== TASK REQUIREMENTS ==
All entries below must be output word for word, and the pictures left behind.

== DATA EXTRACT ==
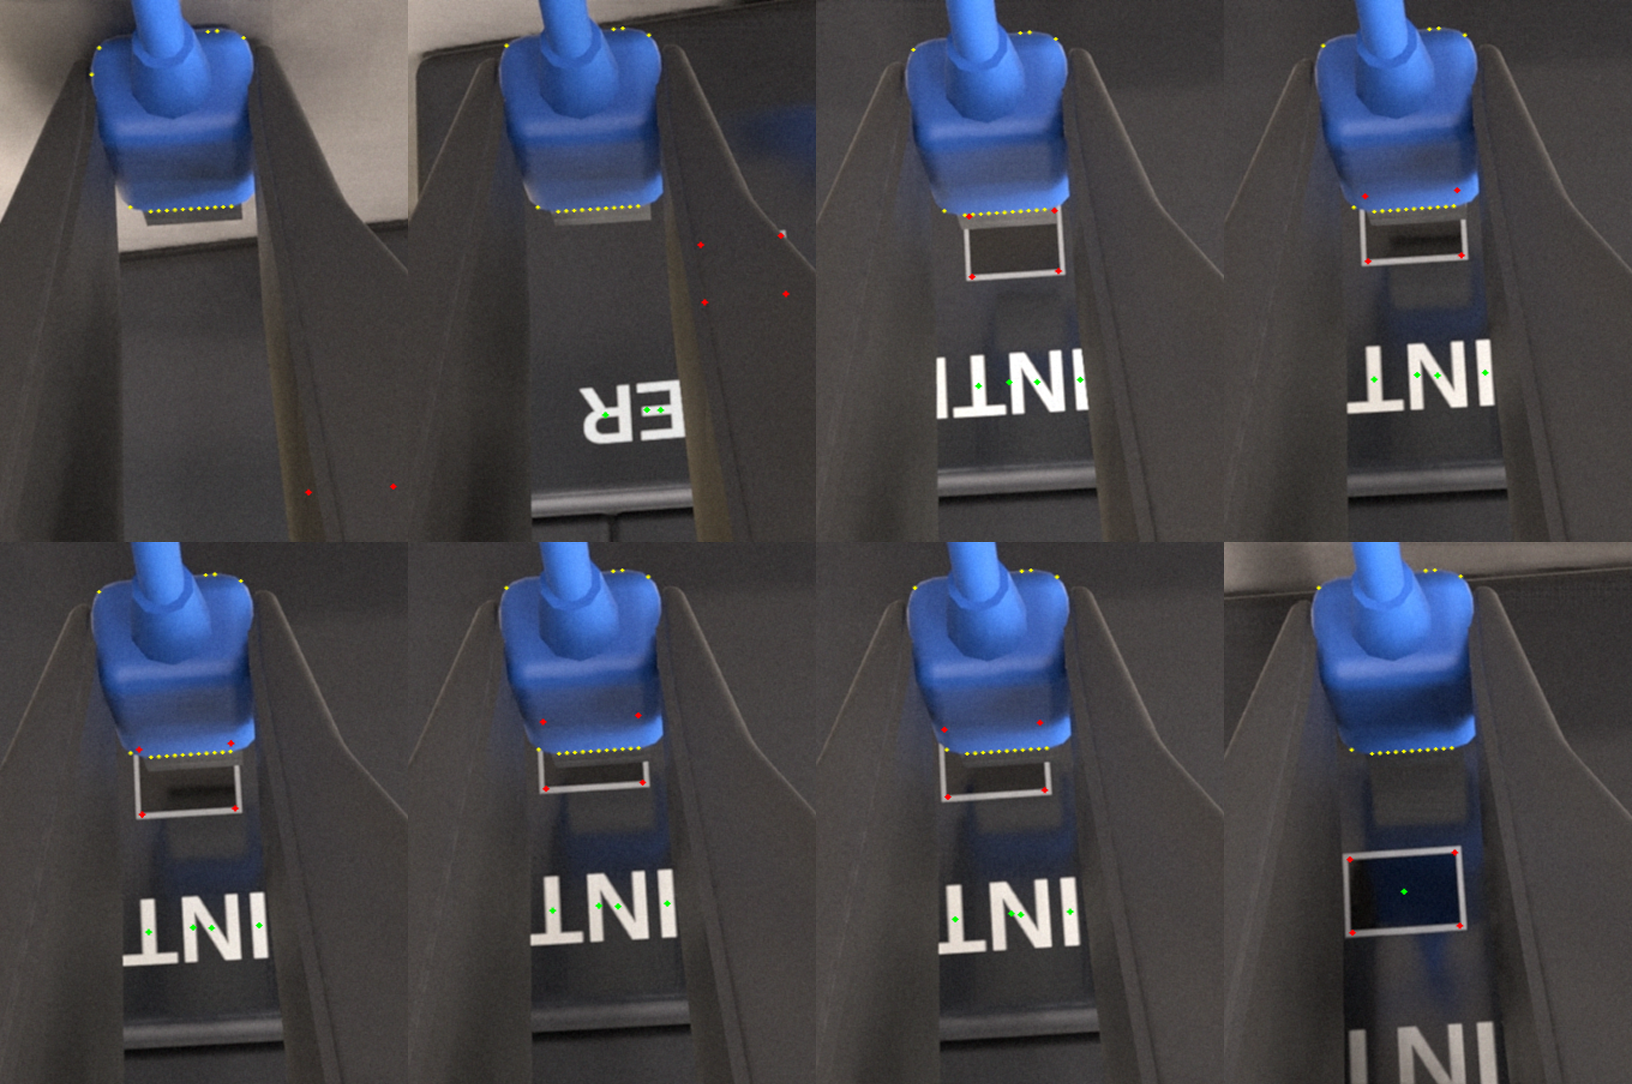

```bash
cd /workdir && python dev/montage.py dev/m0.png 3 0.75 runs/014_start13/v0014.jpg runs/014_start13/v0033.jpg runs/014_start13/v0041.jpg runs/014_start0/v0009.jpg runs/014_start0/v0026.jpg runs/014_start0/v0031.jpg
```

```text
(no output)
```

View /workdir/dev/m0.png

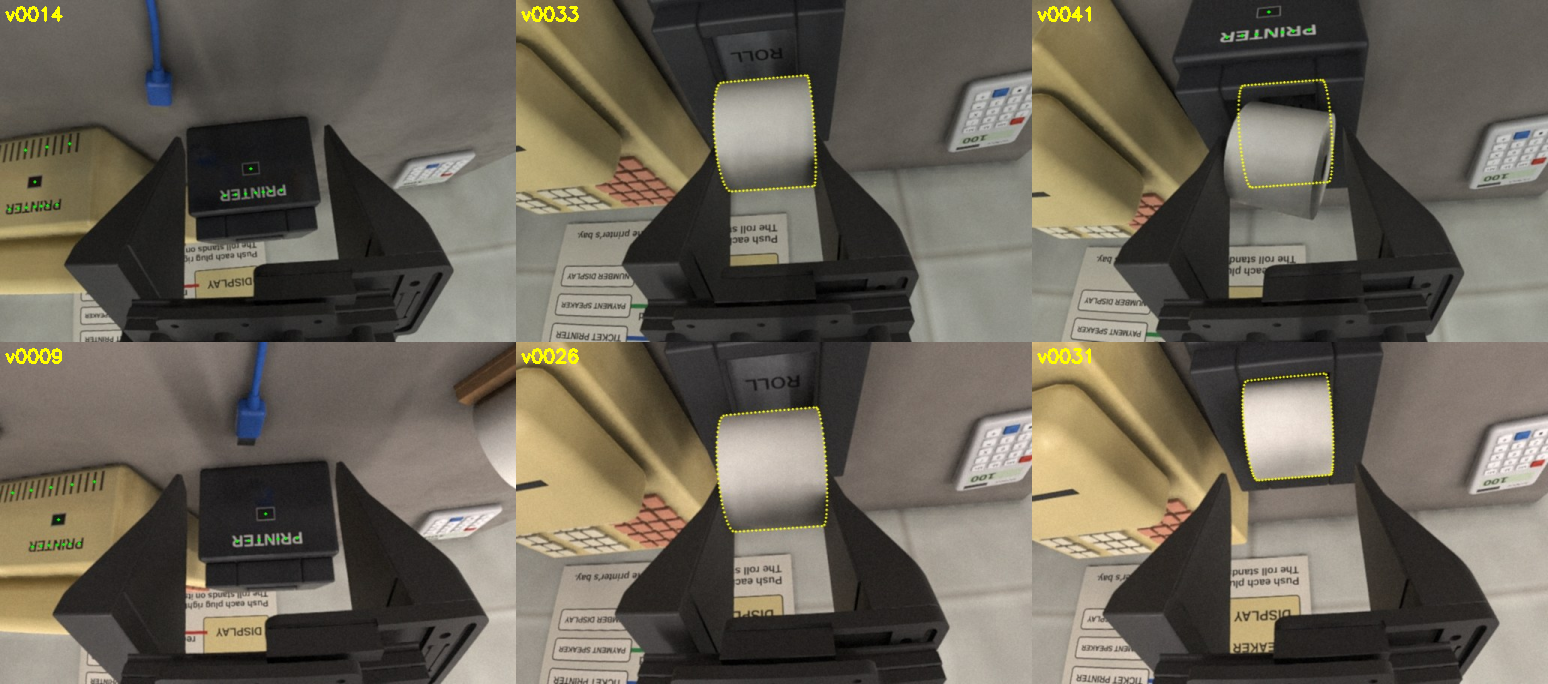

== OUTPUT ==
```bash
cd /workdir && python dev/montage.py dev/m0.png 3 0.75 runs/014_start13/v0014.jpg runs/014_start13/v0033.jpg runs/014_start13/v0041.jpg runs/014_start0/v0009.jpg runs/014_start0/v0026.jpg runs/014_start0/v0031.jpg
```

```text
(no output)
```

View /workdir/dev/m0.png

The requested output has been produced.